I’m not asking you to remain ignorant, I’m asking you not to get sucked in to the cult of doom and depression. These things are choices. Don’t tune out the world and its problems and of course be aware of things. But don’t let your sense of self be dictated by the mental illness of doomer hysteria. The best thing you can do is not just survive, but thrive: work hard, invest wisely, remain adaptable. While doomers waste their time catastrophizing, the rest of us will be busy fixing and building.

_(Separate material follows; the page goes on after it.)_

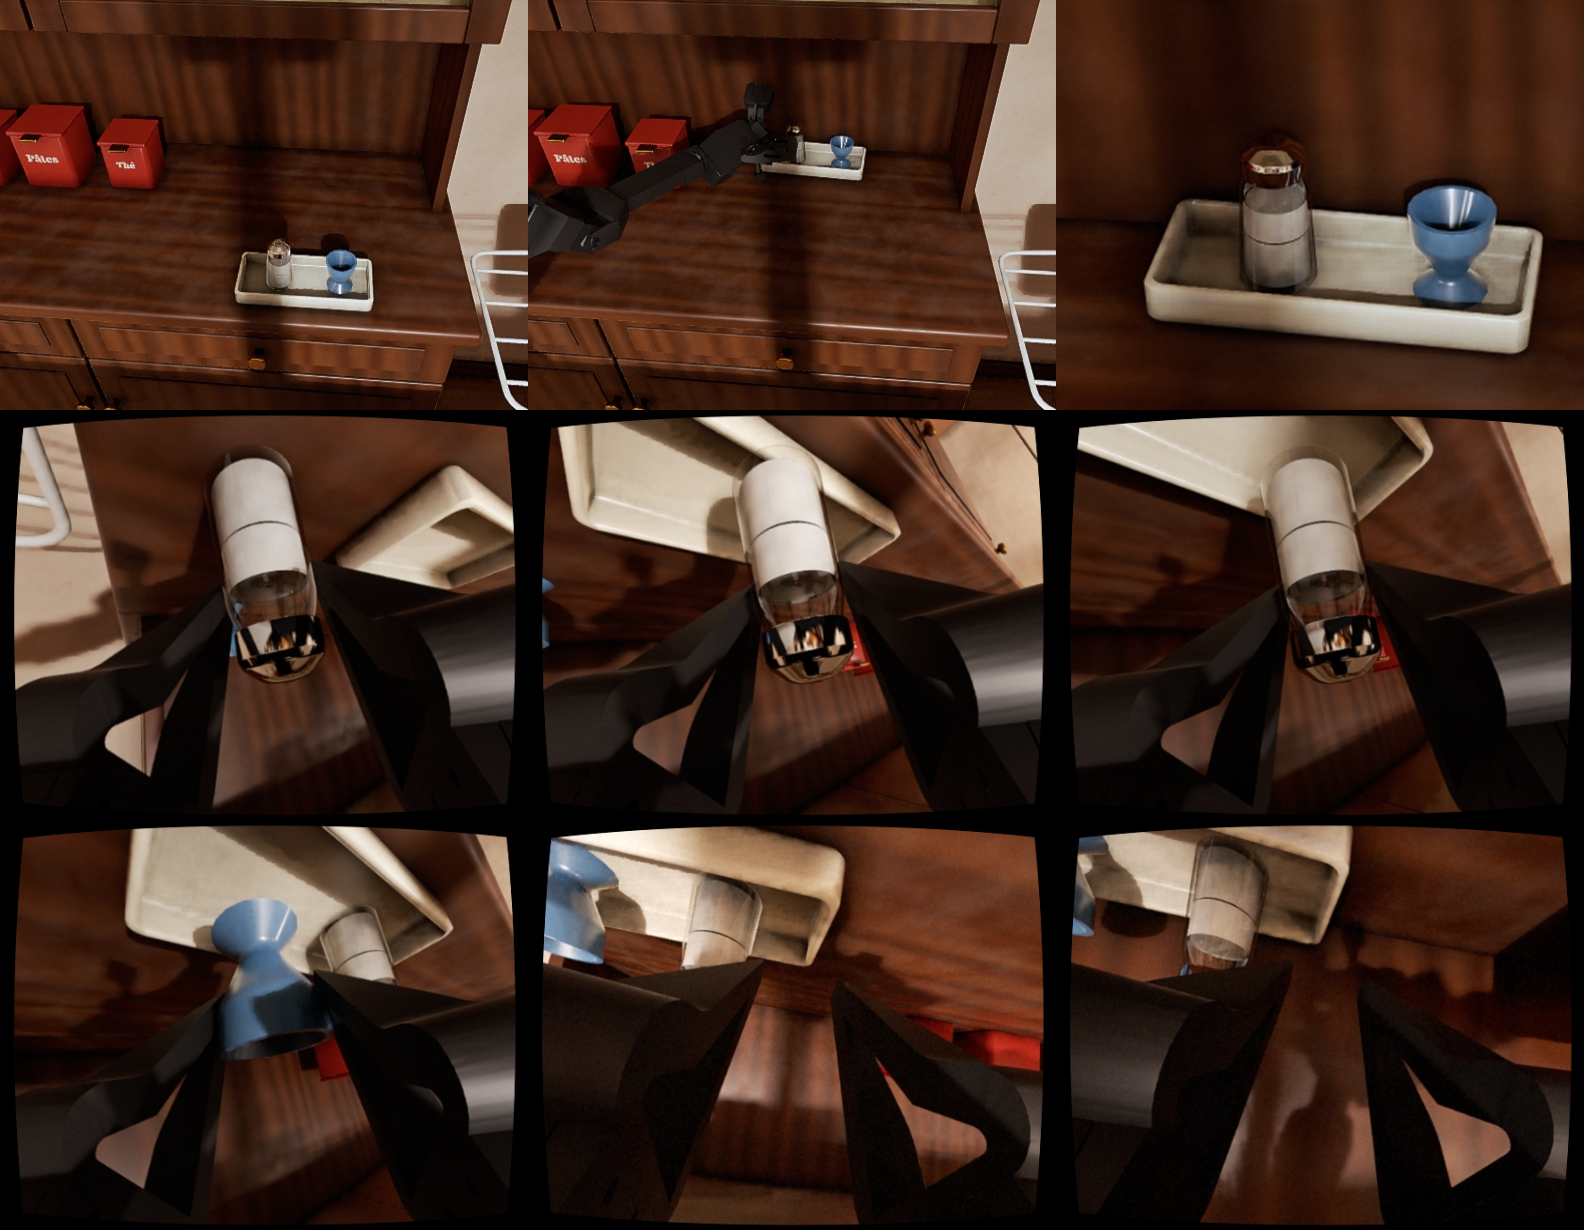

I’m also convinced the vast majority of doomers simply need to go to the gym, sleep better, remove toxins from their diet, deal with substance abuse issues. It’s hard to think anyone who walks around thinking it’s all going to end isn’t also pattern matching their mind to an unhealthy life. Anyway, we hope they get therapy.
Everything is actually amazing, hopefully you’re not one of the people that’s unhappy.
My hypothesis is that many doomers have unaddressed trauma. "Catastrophic thinking" is actually a symptom of PTSD.
I think R. Buckminster Fuller had it wrong when he wrote his book "Utopia or Oblivion." Both are two binary extremes, and I think both are wrong. We are no more all going to be elevated to some pure utopian situation anymore than we are all going to die and become zombies in some nuclear apocalypse. Both are fantasies. Yet, I still believe we've already hit peak oil...
That's why we had to move to things like fracking, because all (or a lot) of the other oil that was easier to get had already been gotten. Otherwise, why put more resources, into extracting less resources? That's where we've gotten in our extraction of something with just a finite supply that our societies energy system is based on...
Limits are something that give beauty and shape to things, and there are real Limits to Growth. That book got it right, in my opinion. But it is true, that just because civilizations and nations rises and fall, and have their own life span in the same way that a person grows, matures, and then dies, doesn't mean you have to give in to utter doom. If your own mortality doesn't cause you to always be in a state of despair (it might for the transhumanist, Ray Kurzweil crowd), and if you can still be optimistic knowing there will eventually be a shuffling off of this mortal coil, then I think the same is true about the things doomers are worried about. Many of which they have at least some reason to be worried about. You can accept the reality of the problems and issues in our civilization though, and still cultivate humor and optimism. Even if you think, as I do, that industrial civilization and the cult of infinite progress itself has a limited life span.